Buying this week’s groceries or paying for a full tank of gas with a credit card might contribute more to the profits of the airline industry than buying a one-way ticket.
That’s because frequent flyer programs have become a crucial part of the airline industry’s profitability. And that’s due to the billions of dollars banks and credit card issuers pay to buy bulk miles from airlines to reward and entice cardholders to make purchases with their cards.
The typical airline passenger probably never thinks about the economics of frequent flyer programs, but the programs have become crucial for airlines to generate the profits needed to stay afloat. And loyalty programs have also caught the attention of federal regulators because of the central role they play in air travel today.
Last year, Delta Air Lines received $6.8 billion in revenue from American Express on its co-branded Delta Amex card. American Airlines reported revenue of $5.2 billion from co-branded cards and other partnerships. United reported a mere $3.2 billion on its other operating line that came primarily on payments to its frequent flyer program. And when considering the adjusted incomes of 2023 for Delta ($4 billion) American ($1.9 billion) and United ($3.3 billion), it’s easy to understand why the major carriers rely so heavily on frequent flyer programs.
“The airlines’ frequent flyer programs are their lifeblood; they’re the reason the airlines are in business,” said Zach Griff, senior aviation reporter for The Points Guy, a travel site that closely follows the programs.
Of course, the windfall from selling miles to credit card companies isn’t pure profit for the airlines. The airlines do end up providing flights for those miles. But the profit margin on that part of the business is about 50%, according to Tom Fitzgerald, airline analyst for TD Cowen.
“In an industry where overall profit margins in the high single digits in a good year is a considered a home run, it’s massive,” he said.
DOT, Congress eye programs
Frequent flyer programs are also an important way for airlines to encourage travel and build customer loyalty in what has long been a highly competitive marketplace.
But it’s also coming under new scrutiny. On Thursday, the Department of Transportation announced it would launch an investigation into the programs to ensure consumers are treated fairly.

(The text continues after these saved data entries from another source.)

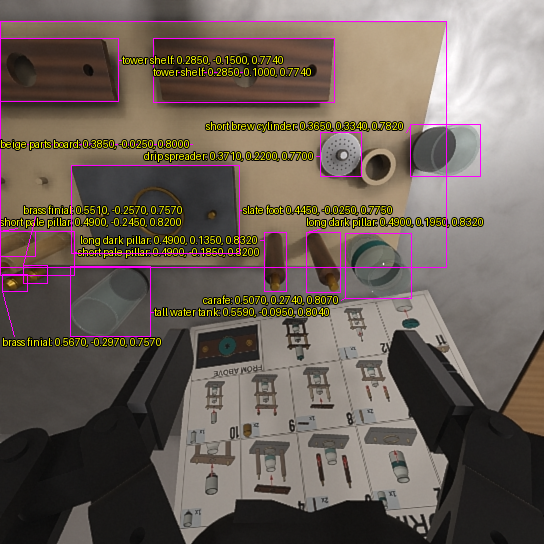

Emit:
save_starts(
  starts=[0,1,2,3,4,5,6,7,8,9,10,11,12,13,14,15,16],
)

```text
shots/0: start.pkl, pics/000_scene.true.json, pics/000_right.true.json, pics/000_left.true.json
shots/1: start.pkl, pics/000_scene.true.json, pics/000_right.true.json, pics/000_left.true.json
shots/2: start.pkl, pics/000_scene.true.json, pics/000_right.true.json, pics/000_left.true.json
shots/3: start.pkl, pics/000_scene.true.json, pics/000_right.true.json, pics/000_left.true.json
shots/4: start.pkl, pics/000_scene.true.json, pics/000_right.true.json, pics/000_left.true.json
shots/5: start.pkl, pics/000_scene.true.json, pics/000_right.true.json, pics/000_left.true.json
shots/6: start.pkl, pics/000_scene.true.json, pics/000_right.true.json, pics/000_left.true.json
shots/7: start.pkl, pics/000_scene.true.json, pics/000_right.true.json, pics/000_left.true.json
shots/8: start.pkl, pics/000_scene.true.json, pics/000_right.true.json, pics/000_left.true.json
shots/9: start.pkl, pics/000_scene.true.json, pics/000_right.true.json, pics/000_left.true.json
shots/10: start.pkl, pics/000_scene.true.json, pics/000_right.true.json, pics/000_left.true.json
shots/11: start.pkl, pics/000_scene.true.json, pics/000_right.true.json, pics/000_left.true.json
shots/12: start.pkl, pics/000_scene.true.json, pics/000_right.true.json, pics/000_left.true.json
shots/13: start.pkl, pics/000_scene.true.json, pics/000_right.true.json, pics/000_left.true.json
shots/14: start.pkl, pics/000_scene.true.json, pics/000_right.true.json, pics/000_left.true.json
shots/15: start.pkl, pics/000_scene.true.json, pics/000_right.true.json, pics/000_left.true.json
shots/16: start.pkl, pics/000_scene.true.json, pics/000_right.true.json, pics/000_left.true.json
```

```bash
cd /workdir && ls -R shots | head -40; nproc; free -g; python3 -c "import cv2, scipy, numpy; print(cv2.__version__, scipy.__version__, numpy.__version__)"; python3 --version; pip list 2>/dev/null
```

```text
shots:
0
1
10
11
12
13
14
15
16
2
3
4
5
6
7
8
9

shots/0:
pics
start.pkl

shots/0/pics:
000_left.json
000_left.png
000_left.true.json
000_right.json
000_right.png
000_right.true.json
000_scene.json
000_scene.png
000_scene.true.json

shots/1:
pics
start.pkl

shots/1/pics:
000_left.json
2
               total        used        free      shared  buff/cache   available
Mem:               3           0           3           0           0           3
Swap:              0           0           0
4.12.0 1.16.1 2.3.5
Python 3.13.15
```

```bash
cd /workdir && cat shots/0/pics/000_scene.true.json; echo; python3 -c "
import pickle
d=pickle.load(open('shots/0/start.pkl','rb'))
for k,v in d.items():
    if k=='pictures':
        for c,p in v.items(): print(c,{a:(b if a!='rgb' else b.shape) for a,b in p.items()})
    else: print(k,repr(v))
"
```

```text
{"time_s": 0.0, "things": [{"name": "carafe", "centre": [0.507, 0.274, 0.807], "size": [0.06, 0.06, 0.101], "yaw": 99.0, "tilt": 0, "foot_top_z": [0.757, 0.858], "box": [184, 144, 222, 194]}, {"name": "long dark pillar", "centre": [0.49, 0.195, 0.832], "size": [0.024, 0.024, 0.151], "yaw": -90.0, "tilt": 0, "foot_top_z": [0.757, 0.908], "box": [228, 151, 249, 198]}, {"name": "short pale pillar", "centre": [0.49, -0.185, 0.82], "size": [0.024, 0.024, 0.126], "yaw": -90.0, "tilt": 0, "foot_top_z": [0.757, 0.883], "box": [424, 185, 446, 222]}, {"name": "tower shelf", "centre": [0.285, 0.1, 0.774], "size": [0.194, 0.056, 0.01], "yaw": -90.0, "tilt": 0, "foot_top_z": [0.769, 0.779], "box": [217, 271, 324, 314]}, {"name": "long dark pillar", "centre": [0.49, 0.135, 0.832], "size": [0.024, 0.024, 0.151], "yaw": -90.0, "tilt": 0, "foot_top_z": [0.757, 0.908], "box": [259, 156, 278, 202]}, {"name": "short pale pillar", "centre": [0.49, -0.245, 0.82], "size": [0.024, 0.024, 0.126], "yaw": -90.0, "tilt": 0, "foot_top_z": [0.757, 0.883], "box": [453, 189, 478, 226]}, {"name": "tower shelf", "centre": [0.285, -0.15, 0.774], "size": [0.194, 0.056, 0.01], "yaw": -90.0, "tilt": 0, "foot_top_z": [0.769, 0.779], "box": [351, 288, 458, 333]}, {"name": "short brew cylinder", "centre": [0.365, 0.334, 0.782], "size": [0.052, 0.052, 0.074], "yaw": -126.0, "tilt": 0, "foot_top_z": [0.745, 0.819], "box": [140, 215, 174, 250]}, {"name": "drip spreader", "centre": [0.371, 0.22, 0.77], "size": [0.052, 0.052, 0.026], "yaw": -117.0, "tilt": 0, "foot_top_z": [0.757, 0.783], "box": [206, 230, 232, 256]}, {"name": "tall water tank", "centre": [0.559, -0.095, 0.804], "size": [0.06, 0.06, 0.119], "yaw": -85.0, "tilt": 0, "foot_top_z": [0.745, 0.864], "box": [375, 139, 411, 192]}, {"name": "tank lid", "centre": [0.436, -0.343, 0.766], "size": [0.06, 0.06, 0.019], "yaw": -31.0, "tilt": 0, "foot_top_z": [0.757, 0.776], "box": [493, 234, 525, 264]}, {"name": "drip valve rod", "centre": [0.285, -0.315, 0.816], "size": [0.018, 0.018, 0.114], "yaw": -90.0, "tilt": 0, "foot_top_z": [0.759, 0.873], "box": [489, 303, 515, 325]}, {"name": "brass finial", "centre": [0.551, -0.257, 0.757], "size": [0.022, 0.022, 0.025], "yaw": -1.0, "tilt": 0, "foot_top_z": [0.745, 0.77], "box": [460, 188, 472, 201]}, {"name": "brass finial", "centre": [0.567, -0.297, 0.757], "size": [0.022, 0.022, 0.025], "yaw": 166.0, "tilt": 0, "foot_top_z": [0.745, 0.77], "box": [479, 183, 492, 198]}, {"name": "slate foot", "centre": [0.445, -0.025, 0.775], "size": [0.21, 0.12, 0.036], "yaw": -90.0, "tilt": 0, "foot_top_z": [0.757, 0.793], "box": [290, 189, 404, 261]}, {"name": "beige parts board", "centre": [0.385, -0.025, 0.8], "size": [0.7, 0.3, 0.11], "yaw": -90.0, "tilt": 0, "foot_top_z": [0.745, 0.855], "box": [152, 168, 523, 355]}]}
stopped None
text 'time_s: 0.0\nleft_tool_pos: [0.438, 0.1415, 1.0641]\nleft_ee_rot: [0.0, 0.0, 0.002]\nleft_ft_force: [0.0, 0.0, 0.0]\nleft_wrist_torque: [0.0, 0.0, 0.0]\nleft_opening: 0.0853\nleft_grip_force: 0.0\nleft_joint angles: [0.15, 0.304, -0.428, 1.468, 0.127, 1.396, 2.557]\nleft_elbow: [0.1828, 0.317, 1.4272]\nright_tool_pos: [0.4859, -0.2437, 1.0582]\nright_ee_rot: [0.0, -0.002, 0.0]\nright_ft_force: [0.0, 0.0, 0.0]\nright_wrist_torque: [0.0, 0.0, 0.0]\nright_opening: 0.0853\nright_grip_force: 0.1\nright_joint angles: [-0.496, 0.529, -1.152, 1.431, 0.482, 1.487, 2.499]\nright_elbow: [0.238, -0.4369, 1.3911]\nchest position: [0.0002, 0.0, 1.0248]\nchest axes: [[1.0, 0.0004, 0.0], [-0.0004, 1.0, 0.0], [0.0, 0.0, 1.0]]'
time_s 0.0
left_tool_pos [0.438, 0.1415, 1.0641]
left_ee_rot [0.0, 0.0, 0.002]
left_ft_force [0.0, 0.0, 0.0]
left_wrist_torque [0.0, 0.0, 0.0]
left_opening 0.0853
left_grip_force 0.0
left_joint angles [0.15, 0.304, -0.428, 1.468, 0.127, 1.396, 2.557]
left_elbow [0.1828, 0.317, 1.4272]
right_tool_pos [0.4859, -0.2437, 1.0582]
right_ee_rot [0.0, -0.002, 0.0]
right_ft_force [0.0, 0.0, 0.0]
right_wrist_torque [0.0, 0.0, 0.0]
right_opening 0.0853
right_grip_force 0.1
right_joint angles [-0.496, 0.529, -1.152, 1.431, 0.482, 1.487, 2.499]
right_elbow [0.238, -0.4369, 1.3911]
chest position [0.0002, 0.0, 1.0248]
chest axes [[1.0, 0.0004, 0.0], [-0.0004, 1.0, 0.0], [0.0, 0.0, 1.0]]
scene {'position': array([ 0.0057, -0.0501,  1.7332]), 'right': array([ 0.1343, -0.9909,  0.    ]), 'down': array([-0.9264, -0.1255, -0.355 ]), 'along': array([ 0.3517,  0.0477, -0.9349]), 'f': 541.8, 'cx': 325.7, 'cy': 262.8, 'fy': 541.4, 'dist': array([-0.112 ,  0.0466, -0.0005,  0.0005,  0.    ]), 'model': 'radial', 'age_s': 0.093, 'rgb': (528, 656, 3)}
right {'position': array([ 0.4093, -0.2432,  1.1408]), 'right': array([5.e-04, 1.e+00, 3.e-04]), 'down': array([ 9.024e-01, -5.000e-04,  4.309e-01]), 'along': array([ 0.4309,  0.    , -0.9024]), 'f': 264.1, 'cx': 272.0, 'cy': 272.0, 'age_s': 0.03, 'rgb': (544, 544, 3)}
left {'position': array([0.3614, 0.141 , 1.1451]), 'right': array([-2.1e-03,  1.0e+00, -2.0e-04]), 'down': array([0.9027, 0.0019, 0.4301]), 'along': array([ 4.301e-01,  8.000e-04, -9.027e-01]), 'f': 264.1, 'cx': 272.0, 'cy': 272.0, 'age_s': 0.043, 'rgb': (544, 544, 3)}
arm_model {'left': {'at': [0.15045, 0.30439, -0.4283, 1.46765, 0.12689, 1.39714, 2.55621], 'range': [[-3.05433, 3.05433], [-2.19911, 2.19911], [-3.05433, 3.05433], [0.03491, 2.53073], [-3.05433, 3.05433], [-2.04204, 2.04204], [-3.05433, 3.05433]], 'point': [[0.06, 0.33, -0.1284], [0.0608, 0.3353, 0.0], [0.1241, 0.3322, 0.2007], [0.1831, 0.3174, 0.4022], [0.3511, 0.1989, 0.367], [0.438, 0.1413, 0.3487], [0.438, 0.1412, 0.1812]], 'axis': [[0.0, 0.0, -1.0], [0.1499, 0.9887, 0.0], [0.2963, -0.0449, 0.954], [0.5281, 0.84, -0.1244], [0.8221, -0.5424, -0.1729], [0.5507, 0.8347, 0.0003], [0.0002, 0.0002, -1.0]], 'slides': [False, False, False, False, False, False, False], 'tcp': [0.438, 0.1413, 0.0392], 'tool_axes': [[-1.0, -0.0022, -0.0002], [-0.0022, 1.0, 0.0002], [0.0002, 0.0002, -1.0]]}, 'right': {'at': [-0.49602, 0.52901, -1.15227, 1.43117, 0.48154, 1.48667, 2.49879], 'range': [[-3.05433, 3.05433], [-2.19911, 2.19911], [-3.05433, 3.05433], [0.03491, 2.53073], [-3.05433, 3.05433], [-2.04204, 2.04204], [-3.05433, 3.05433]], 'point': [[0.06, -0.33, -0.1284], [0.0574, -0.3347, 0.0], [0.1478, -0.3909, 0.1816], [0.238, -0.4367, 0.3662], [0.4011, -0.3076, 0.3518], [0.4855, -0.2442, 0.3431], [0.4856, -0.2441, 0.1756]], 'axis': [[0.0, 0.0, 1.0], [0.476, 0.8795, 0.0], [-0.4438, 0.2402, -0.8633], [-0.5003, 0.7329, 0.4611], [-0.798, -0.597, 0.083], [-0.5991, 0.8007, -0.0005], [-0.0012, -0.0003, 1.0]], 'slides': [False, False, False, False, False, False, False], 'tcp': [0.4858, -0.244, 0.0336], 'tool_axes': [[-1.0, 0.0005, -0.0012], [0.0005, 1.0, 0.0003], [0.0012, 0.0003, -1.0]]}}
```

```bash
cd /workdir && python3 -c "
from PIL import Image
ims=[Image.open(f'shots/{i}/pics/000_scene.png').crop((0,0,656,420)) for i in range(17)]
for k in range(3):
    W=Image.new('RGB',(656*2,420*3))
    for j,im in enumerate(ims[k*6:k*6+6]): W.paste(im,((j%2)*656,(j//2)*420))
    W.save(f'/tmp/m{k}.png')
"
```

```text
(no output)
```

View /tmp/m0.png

“Frequent flyer miles and credit card rewards have become such a meaningful part of our economy that many Americans view their rewards points balances as part of their savings,” said Transportation Secretary Pete Buttigieg in a statement announcing the probe. “These programs bring real value to consumers, with families often counting on airline rewards to fund a vacation or to pay for a trip to visit loved ones. But unlike a traditional savings account, these rewards are controlled by a company that can unilaterally change their value. Our goal is to ensure consumers are getting the value that was promised to them, which means validating that these programs are transparent and fair.”
In addition, Congress has considered legislation that could cap the fees credit card companies demand of merchants who accept their cards. Such restrictions could reduce what credit card issuers are able to pay for miles in order to offer the rewards. United CEO Scott Kirby predicted in a call with investors last October that such legislation “would kill rewards programs. They would not exist anymore.”
The major airlines have largely been mum about the programs and their profitability, only referencing them in their filings and public statements. But on Thursday, industry trade group Airlines for America defended the programs.
“Millions of people enjoy being a part of various loyalty programs,” the group said in a statement. “Policymakers should ensure that consumers can continue to be offered these important benefits.”
Are they good for passengers?
The programs are generally good deals for consumers, even if they are better deals for the airlines themselves, said Griff of The Points Guy. But that’s as long as consumers pay off their credit cards and don’t end up paying high interest rates on the purchases that allowed them to accumulate those miles.
Consumers should also be cautious they’re not being overcharged in their number of miles when they choose between buying a ticket with cash or with miles. For the most part, the value of the mile is only 1.2 cents or 1.3 cents, Griff said. So a $400 plane ticket should cost about 33,000 miles. If the airline is charging significantly more miles for a ticket, it might be best to save the miles for a different flight. The Points Guy has a calculator to compare the two ways to purchase a ticket.
Back during the height of the pandemic, when air travel grounded nearly to a halt and airlines were desperate for cash, the revenue airlines were getting from credit cards became a true lifeline. Most US airlines sold bonds to raise cash, bonds that were backed with the promise to be paid back with banks and credit cards’ payments for miles. The bonds put an estimated value of the frequent flyer programs far above the value of the airlines themselves, suggesting investors had estimated the airlines’ actual operations — planes, crews, gates and flights — were worth less than $0.
But it’s probably inaccurate to say frequent flyer programs are more valuable than the airlines themselves since actual flights give the programs their intrinsic value, said Andrew Didora, airline analyst with Bank of America.
“It’s very difficult to separate out the value of the programs and the value of the rest of the airline,” he said. “They can’t exist without each other. They go hand in hand.”
But Didora said it is clear frequent flyer programs are vital to the economics of running an airline — not just for the direct profits they bring in, but also for how they attract and keep customers.
“They’re called ‘loyalty programs’ for a reason,” Didora said.